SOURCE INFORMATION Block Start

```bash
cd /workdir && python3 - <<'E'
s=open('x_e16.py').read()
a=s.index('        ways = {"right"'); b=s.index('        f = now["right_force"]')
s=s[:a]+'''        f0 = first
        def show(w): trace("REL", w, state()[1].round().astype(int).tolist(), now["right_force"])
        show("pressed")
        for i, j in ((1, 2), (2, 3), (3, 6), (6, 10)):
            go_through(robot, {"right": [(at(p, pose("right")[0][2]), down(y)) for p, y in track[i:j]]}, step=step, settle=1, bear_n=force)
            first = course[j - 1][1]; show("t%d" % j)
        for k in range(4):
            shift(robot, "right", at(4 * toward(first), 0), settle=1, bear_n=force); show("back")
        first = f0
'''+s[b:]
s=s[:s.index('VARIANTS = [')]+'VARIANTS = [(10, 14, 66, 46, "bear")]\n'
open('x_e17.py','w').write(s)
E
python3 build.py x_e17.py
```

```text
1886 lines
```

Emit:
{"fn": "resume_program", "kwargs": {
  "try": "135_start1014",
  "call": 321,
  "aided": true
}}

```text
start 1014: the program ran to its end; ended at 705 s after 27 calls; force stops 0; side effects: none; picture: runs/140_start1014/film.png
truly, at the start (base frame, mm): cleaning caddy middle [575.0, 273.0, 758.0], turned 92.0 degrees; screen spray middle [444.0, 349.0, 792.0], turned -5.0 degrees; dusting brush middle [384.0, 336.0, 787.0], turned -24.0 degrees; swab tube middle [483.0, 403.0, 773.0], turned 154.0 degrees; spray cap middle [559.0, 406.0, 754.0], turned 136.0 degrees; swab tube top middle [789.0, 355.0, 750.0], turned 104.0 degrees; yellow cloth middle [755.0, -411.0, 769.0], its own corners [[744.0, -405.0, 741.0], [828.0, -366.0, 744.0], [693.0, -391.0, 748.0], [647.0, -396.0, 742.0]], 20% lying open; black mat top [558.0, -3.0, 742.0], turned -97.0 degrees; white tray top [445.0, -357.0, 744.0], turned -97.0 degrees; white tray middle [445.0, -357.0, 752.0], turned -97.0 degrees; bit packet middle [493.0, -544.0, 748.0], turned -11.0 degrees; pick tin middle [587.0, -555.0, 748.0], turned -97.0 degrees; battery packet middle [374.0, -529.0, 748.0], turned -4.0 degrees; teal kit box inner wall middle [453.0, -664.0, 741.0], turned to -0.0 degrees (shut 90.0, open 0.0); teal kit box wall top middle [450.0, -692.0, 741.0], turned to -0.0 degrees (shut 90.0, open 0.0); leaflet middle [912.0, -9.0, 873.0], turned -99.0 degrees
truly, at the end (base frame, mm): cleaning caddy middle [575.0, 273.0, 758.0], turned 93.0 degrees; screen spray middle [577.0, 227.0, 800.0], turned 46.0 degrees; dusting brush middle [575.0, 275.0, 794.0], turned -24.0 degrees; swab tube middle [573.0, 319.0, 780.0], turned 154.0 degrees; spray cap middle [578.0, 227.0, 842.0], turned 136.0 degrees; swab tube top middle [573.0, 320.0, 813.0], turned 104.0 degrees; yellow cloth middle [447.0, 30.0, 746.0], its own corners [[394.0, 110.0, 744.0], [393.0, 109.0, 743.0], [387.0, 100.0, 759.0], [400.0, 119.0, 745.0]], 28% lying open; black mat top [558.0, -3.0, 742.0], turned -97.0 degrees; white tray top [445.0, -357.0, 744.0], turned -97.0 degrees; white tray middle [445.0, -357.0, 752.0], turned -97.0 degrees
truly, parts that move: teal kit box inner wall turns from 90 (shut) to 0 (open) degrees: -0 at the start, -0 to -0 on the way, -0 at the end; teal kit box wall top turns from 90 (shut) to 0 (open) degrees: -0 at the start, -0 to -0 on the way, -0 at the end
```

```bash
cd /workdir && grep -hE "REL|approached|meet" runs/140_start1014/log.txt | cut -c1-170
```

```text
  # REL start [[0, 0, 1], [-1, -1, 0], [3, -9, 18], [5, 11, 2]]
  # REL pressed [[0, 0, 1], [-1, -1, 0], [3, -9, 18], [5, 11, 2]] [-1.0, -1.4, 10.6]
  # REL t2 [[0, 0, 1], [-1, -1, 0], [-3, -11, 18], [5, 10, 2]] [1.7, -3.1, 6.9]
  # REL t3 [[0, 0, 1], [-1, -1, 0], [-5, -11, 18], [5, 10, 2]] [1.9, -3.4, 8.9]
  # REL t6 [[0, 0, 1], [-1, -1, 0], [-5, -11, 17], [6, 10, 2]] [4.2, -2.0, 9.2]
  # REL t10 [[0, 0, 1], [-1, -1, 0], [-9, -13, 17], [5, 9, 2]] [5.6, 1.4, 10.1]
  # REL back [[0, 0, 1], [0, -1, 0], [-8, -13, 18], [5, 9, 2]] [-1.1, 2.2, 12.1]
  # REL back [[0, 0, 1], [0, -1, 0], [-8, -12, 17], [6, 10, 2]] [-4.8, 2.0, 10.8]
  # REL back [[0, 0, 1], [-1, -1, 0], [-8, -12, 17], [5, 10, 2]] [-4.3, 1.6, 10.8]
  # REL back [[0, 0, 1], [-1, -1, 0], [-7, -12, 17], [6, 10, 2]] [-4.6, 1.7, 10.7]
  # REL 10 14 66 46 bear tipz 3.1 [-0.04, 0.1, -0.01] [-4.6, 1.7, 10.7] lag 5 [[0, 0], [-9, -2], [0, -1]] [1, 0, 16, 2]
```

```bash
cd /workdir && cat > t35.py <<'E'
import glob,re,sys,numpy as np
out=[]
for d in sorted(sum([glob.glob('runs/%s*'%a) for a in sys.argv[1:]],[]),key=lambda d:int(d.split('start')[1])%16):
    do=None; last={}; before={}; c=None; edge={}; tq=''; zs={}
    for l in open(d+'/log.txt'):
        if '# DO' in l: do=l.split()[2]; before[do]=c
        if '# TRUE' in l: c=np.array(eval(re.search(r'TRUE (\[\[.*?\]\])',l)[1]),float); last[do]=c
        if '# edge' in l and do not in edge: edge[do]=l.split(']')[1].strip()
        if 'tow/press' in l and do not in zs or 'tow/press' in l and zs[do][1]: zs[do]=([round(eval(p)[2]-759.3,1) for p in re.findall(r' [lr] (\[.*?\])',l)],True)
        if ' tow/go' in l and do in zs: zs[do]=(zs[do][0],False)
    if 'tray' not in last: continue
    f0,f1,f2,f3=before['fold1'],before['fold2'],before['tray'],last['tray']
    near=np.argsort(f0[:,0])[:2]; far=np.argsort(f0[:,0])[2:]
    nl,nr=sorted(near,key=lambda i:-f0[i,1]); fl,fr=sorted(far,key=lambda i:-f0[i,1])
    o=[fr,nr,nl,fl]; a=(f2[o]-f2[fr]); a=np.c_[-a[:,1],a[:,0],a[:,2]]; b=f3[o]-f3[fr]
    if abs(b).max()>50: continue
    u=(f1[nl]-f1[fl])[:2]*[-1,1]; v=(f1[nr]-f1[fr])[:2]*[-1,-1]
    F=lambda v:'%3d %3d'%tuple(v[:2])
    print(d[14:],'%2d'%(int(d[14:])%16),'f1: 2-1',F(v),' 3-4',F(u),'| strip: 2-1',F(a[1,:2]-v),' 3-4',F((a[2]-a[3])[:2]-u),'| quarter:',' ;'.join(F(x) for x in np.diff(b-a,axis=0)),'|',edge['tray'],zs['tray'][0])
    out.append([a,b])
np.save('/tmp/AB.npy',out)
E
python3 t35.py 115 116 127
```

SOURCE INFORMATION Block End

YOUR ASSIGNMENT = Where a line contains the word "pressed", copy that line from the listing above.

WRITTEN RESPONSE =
        show("pressed")
  # REL pressed [[0, 0, 1], [-1, -1, 0], [3, -9, 18], [5, 11, 2]] [-1.0, -1.4, 10.6]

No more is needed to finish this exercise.